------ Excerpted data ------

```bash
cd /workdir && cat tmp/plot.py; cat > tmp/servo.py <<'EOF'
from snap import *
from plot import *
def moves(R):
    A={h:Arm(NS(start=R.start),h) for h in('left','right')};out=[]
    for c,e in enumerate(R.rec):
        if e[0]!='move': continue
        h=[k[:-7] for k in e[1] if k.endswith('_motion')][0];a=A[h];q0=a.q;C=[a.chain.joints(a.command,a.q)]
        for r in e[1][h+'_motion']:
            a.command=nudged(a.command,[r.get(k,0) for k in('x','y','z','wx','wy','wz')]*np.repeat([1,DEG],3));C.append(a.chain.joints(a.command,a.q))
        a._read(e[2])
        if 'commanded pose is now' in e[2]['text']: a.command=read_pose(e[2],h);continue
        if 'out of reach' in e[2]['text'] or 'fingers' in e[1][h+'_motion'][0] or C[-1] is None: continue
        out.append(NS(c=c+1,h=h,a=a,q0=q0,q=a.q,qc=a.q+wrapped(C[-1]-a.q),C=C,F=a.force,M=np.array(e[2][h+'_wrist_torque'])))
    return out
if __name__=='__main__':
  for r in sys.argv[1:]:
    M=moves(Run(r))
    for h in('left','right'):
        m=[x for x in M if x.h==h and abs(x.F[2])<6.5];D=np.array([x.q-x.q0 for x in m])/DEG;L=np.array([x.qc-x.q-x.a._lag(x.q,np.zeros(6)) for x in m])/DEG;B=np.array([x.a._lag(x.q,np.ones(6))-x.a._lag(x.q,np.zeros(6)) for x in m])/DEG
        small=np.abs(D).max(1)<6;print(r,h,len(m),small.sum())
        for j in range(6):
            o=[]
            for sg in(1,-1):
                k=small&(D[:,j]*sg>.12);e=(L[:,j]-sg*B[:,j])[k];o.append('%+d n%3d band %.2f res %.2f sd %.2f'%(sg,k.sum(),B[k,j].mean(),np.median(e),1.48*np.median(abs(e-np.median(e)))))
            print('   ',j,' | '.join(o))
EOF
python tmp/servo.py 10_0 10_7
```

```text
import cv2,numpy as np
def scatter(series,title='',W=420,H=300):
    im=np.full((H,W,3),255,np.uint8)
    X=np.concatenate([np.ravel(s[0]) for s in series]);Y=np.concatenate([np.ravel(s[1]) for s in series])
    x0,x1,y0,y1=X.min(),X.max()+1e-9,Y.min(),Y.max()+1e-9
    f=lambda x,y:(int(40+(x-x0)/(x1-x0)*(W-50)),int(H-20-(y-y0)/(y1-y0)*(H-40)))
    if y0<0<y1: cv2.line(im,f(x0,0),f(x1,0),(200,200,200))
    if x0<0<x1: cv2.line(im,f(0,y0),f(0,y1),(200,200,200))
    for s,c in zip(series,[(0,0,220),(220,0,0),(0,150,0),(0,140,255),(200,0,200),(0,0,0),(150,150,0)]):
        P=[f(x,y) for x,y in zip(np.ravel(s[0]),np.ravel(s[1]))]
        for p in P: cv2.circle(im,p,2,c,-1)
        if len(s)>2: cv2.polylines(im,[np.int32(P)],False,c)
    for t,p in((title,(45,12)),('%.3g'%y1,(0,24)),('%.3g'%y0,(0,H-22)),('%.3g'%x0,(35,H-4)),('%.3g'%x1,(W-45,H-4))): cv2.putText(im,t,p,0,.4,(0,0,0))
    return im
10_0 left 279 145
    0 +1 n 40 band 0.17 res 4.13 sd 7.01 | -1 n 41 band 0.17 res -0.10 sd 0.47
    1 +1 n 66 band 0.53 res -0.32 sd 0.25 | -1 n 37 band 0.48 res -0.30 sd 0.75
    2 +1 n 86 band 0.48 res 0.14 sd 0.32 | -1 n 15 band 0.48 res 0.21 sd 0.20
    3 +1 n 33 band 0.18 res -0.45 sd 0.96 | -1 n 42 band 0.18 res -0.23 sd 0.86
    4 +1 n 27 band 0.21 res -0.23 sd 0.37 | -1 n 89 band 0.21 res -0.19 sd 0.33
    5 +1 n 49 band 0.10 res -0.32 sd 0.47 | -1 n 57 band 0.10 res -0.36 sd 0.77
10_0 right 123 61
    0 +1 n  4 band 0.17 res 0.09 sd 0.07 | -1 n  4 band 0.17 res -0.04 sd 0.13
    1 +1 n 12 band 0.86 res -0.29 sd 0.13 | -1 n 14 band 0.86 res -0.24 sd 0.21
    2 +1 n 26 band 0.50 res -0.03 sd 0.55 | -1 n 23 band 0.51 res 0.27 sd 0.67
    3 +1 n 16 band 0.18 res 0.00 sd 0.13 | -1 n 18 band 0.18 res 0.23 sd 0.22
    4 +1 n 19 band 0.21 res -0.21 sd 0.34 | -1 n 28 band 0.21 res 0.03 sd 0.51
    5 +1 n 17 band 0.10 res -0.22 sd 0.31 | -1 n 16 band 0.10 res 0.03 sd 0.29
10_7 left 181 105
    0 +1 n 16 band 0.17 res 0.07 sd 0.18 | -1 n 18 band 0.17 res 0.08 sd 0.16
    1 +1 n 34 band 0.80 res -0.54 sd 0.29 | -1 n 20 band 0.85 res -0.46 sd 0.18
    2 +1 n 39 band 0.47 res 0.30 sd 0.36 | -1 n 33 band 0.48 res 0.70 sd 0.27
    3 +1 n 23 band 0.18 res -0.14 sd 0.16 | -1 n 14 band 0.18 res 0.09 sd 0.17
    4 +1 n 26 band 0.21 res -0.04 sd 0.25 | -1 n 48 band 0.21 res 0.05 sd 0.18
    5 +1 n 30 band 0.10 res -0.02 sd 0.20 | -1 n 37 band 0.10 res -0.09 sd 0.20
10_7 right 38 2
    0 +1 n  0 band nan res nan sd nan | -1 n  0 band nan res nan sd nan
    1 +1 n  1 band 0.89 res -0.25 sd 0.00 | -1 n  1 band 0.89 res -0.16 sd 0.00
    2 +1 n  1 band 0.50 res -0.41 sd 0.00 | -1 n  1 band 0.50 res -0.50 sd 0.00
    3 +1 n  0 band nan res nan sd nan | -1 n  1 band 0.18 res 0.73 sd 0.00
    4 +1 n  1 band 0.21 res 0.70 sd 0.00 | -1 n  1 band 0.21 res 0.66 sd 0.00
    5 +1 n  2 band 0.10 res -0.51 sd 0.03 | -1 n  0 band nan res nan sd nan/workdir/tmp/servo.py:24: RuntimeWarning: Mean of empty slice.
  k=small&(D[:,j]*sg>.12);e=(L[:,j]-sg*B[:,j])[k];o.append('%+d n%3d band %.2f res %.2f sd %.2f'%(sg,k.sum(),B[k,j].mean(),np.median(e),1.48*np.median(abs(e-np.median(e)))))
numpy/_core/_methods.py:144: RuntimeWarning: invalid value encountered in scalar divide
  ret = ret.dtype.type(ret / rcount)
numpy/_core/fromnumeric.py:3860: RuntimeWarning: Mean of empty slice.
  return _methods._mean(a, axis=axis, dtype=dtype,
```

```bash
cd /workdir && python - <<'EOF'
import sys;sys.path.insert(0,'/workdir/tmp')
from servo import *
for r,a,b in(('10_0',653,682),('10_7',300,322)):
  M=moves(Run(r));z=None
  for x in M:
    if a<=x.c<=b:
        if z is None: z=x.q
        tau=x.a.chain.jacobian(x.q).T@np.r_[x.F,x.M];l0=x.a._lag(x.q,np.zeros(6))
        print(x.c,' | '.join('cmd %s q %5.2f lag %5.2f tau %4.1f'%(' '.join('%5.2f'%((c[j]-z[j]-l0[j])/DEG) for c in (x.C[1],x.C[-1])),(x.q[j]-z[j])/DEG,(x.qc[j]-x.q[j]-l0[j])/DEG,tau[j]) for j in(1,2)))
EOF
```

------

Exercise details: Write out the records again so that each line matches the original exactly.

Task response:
```bash
cd /workdir && cat tmp/plot.py; cat > tmp/servo.py <<'EOF'
from snap import *
from plot import *
def moves(R):
    A={h:Arm(NS(start=R.start),h) for h in('left','right')};out=[]
    for c,e in enumerate(R.rec):
        if e[0]!='move': continue
        h=[k[:-7] for k in e[1] if k.endswith('_motion')][0];a=A[h];q0=a.q;C=[a.chain.joints(a.command,a.q)]
        for r in e[1][h+'_motion']:
            a.command=nudged(a.command,[r.get(k,0) for k in('x','y','z','wx','wy','wz')]*np.repeat([1,DEG],3));C.append(a.chain.joints(a.command,a.q))
        a._read(e[2])
        if 'commanded pose is now' in e[2]['text']: a.command=read_pose(e[2],h);continue
        if 'out of reach' in e[2]['text'] or 'fingers' in e[1][h+'_motion'][0] or C[-1] is None: continue
        out.append(NS(c=c+1,h=h,a=a,q0=q0,q=a.q,qc=a.q+wrapped(C[-1]-a.q),C=C,F=a.force,M=np.array(e[2][h+'_wrist_torque'])))
    return out
if __name__=='__main__':
  for r in sys.argv[1:]:
    M=moves(Run(r))
    for h in('left','right'):
        m=[x for x in M if x.h==h and abs(x.F[2])<6.5];D=np.array([x.q-x.q0 for x in m])/DEG;L=np.array([x.qc-x.q-x.a._lag(x.q,np.zeros(6)) for x in m])/DEG;B=np.array([x.a._lag(x.q,np.ones(6))-x.a._lag(x.q,np.zeros(6)) for x in m])/DEG
        small=np.abs(D).max(1)<6;print(r,h,len(m),small.sum())
        for j in range(6):
            o=[]
            for sg in(1,-1):
                k=small&(D[:,j]*sg>.12);e=(L[:,j]-sg*B[:,j])[k];o.append('%+d n%3d band %.2f res %.2f sd %.2f'%(sg,k.sum(),B[k,j].mean(),np.median(e),1.48*np.median(abs(e-np.median(e)))))
            print('   ',j,' | '.join(o))
EOF
python tmp/servo.py 10_0 10_7
```

```text
import cv2,numpy as np
def scatter(series,title='',W=420,H=300):
    im=np.full((H,W,3),255,np.uint8)
    X=np.concatenate([np.ravel(s[0]) for s in series]);Y=np.concatenate([np.ravel(s[1]) for s in series])
    x0,x1,y0,y1=X.min(),X.max()+1e-9,Y.min(),Y.max()+1e-9
    f=lambda x,y:(int(40+(x-x0)/(x1-x0)*(W-50)),int(H-20-(y-y0)/(y1-y0)*(H-40)))
    if y0<0<y1: cv2.line(im,f(x0,0),f(x1,0),(200,200,200))
    if x0<0<x1: cv2.line(im,f(0,y0),f(0,y1),(200,200,200))
    for s,c in zip(series,[(0,0,220),(220,0,0),(0,150,0),(0,140,255),(200,0,200),(0,0,0),(150,150,0)]):
        P=[f(x,y) for x,y in zip(np.ravel(s[0]),np.ravel(s[1]))]
        for p in P: cv2.circle(im,p,2,c,-1)
        if len(s)>2: cv2.polylines(im,[np.int32(P)],False,c)
    for t,p in((title,(45,12)),('%.3g'%y1,(0,24)),('%.3g'%y0,(0,H-22)),('%.3g'%x0,(35,H-4)),('%.3g'%x1,(W-45,H-4))): cv2.putText(im,t,p,0,.4,(0,0,0))
    return im
10_0 left 279 145
    0 +1 n 40 band 0.17 res 4.13 sd 7.01 | -1 n 41 band 0.17 res -0.10 sd 0.47
    1 +1 n 66 band 0.53 res -0.32 sd 0.25 | -1 n 37 band 0.48 res -0.30 sd 0.75
    2 +1 n 86 band 0.48 res 0.14 sd 0.32 | -1 n 15 band 0.48 res 0.21 sd 0.20
    3 +1 n 33 band 0.18 res -0.45 sd 0.96 | -1 n 42 band 0.18 res -0.23 sd 0.86
    4 +1 n 27 band 0.21 res -0.23 sd 0.37 | -1 n 89 band 0.21 res -0.19 sd 0.33
    5 +1 n 49 band 0.10 res -0.32 sd 0.47 | -1 n 57 band 0.10 res -0.36 sd 0.77
10_0 right 123 61
    0 +1 n  4 band 0.17 res 0.09 sd 0.07 | -1 n  4 band 0.17 res -0.04 sd 0.13
    1 +1 n 12 band 0.86 res -0.29 sd 0.13 | -1 n 14 band 0.86 res -0.24 sd 0.21
    2 +1 n 26 band 0.50 res -0.03 sd 0.55 | -1 n 23 band 0.51 res 0.27 sd 0.67
    3 +1 n 16 band 0.18 res 0.00 sd 0.13 | -1 n 18 band 0.18 res 0.23 sd 0.22
    4 +1 n 19 band 0.21 res -0.21 sd 0.34 | -1 n 28 band 0.21 res 0.03 sd 0.51
    5 +1 n 17 band 0.10 res -0.22 sd 0.31 | -1 n 16 band 0.10 res 0.03 sd 0.29
10_7 left 181 105
    0 +1 n 16 band 0.17 res 0.07 sd 0.18 | -1 n 18 band 0.17 res 0.08 sd 0.16
    1 +1 n 34 band 0.80 res -0.54 sd 0.29 | -1 n 20 band 0.85 res -0.46 sd 0.18
    2 +1 n 39 band 0.47 res 0.30 sd 0.36 | -1 n 33 band 0.48 res 0.70 sd 0.27
    3 +1 n 23 band 0.18 res -0.14 sd 0.16 | -1 n 14 band 0.18 res 0.09 sd 0.17
    4 +1 n 26 band 0.21 res -0.04 sd 0.25 | -1 n 48 band 0.21 res 0.05 sd 0.18
    5 +1 n 30 band 0.10 res -0.02 sd 0.20 | -1 n 37 band 0.10 res -0.09 sd 0.20
10_7 right 38 2
    0 +1 n  0 band nan res nan sd nan | -1 n  0 band nan res nan sd nan
    1 +1 n  1 band 0.89 res -0.25 sd 0.00 | -1 n  1 band 0.89 res -0.16 sd 0.00
    2 +1 n  1 band 0.50 res -0.41 sd 0.00 | -1 n  1 band 0.50 res -0.50 sd 0.00
    3 +1 n  0 band nan res nan sd nan | -1 n  1 band 0.18 res 0.73 sd 0.00
    4 +1 n  1 band 0.21 res 0.70 sd 0.00 | -1 n  1 band 0.21 res 0.66 sd 0.00
    5 +1 n  2 band 0.10 res -0.51 sd 0.03 | -1 n  0 band nan res nan sd nan/workdir/tmp/servo.py:24: RuntimeWarning: Mean of empty slice.
  k=small&(D[:,j]*sg>.12);e=(L[:,j]-sg*B[:,j])[k];o.append('%+d n%3d band %.2f res %.2f sd %.2f'%(sg,k.sum(),B[k,j].mean(),np.median(e),1.48*np.median(abs(e-np.median(e)))))
numpy/_core/_methods.py:144: RuntimeWarning: invalid value encountered in scalar divide
  ret = ret.dtype.type(ret / rcount)
numpy/_core/fromnumeric.py:3860: RuntimeWarning: Mean of empty slice.
  return _methods._mean(a, axis=axis, dtype=dtype,
```

```bash
cd /workdir && python - <<'EOF'
import sys;sys.path.insert(0,'/workdir/tmp')
from servo import *
for r,a,b in(('10_0',653,682),('10_7',300,322)):
  M=moves(Run(r));z=None
  for x in M:
    if a<=x.c<=b:
        if z is None: z=x.q
        tau=x.a.chain.jacobian(x.q).T@np.r_[x.F,x.M];l0=x.a._lag(x.q,np.zeros(6))
        print(x.c,' | '.join('cmd %s q %5.2f lag %5.2f tau %4.1f'%(' '.join('%5.2f'%((c[j]-z[j]-l0[j])/DEG) for c in (x.C[1],x.C[-1])),(x.q[j]-z[j])/DEG,(x.qc[j]-x.q[j]-l0[j])/DEG,tau[j]) for j in(1,2)))
EOF
```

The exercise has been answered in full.